The film does provide an encouraging glimpse at U.S. clothing companies that are keeping it local; they use vertical integration to keep most manufacturing operations under one roof, their products are hand-cut, and they source local suppliers for things like tags and labels (Elan Savir has been using the same small business for this task “since day one,” he says). But they leave no model to follow; no examples of what makes it work, how it makes business more efficient, or how other businesses can do the same thing and still remain profitable.
The film opens with a quote from Martha Stewart: “We’re faced with a big problem. How can we make enough goods for our growing population that will be affordable and well-made? How can we do that here, back in the United States?” The question goes, sadly, unanswered. There are numeric figures dictated by fashion professionals that illustrate the drop in domestic production or jobs, followed by an egregious gap that I would like to see filled with the implications of those numbers, and solutions to them.
The film ends with some thoughts on what needs to happen next, which don’t go tremendously beyond the obvious. “I think that it’s a place where we need to invest some money in rebuilding the infrastructure,” says Theory CEO Andrew Rosen, toward the conclusion.
“If we don’t have the support of the industry, they’ll be no homegrown manufacturing,” echoes J. Alexander, of “America’s Top Model” fame. “Sorry.”
Furthermore, the film seems to conveniently gloss over the questions it raises about more than just the supply chain.
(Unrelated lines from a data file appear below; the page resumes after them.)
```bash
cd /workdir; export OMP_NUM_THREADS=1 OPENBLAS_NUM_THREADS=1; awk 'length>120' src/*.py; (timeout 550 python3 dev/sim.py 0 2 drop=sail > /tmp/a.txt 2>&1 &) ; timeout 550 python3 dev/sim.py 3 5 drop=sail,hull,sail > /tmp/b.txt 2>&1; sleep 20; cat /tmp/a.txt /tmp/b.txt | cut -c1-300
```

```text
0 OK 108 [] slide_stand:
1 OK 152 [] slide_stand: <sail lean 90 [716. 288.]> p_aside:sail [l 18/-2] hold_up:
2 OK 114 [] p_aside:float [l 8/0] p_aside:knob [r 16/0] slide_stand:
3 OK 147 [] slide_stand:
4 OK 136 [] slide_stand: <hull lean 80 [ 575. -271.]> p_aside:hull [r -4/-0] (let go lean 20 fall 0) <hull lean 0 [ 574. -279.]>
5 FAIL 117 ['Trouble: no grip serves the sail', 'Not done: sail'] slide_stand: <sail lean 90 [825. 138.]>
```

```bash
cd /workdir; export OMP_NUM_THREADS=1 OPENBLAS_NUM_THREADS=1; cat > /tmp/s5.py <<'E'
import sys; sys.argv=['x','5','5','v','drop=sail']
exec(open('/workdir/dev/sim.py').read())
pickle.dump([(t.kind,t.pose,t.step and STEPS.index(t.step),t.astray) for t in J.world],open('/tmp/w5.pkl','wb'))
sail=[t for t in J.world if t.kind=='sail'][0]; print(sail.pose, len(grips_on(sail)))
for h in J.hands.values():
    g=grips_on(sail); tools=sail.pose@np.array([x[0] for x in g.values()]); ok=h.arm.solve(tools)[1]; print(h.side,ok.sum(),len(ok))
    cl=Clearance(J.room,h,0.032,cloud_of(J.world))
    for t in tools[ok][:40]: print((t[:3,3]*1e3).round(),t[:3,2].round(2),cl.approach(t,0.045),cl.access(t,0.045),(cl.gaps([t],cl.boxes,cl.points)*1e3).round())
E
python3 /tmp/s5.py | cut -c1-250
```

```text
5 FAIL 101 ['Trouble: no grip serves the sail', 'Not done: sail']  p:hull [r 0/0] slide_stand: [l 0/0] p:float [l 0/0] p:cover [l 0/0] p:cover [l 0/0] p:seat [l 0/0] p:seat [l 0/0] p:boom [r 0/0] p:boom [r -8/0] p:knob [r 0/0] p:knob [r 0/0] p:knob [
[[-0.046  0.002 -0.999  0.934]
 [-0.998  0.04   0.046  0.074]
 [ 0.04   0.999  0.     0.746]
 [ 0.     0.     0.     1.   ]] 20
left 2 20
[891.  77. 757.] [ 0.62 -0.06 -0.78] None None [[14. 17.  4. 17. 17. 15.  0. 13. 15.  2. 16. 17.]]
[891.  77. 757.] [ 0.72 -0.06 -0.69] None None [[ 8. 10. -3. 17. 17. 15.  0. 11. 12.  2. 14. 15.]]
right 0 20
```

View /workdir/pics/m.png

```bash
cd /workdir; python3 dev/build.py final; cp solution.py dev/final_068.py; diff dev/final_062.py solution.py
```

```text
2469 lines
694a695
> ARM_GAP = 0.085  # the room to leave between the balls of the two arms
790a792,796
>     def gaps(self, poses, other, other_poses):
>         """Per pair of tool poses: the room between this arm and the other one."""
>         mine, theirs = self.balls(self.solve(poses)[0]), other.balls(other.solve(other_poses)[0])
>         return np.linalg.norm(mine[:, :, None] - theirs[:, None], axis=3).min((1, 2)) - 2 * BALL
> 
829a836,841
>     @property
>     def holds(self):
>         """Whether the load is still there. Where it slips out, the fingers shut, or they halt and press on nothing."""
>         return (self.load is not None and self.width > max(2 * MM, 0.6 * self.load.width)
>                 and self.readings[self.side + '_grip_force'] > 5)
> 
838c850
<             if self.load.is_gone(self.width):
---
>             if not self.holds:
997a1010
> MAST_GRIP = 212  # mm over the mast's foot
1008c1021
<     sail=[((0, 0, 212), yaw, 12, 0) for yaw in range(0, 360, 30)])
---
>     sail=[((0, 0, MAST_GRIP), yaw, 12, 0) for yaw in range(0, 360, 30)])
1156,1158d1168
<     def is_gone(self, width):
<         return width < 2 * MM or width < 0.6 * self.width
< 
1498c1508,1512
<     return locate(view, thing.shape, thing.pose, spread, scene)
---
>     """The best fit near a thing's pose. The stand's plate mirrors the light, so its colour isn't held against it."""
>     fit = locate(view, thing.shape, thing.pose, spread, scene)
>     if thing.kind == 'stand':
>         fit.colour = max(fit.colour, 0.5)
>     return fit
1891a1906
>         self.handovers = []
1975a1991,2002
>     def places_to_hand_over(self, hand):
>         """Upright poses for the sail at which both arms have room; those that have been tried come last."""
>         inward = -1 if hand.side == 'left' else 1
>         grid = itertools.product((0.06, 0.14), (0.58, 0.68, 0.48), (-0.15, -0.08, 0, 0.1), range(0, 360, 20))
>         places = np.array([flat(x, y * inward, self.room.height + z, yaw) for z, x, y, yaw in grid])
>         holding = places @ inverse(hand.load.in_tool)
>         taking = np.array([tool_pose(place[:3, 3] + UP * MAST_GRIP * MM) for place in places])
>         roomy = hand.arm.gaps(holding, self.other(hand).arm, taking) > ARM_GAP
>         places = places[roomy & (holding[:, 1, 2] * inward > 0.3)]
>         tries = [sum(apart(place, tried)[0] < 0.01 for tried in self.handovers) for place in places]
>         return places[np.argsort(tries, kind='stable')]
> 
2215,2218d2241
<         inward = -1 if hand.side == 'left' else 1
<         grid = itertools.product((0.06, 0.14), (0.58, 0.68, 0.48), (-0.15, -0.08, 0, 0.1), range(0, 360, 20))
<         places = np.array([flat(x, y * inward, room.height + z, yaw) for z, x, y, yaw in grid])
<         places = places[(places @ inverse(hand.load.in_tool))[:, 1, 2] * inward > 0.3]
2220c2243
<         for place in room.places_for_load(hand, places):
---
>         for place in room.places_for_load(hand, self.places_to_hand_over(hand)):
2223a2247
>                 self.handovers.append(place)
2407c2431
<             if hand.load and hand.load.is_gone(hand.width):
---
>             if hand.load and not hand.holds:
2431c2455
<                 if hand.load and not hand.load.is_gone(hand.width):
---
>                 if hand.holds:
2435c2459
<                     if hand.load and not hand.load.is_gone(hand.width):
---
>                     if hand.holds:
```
During one scene in a Los Angeles denim factory, for example, workers are seen wearing protective mouth and nose masks during the process of sanding and washing jeans. “Why?” I asked. “What are our jeans being made or treated with that’s not safe to breathe in?” For a documentary with such a lofty title, it seems that its content is filled more with doom-and-gloom historical details, more than empowerment.
That’s not to say, however, that those facts and figures are of no interest. Here’s the information laid out by “Make it in America”; now, it’s up to us to put it to use.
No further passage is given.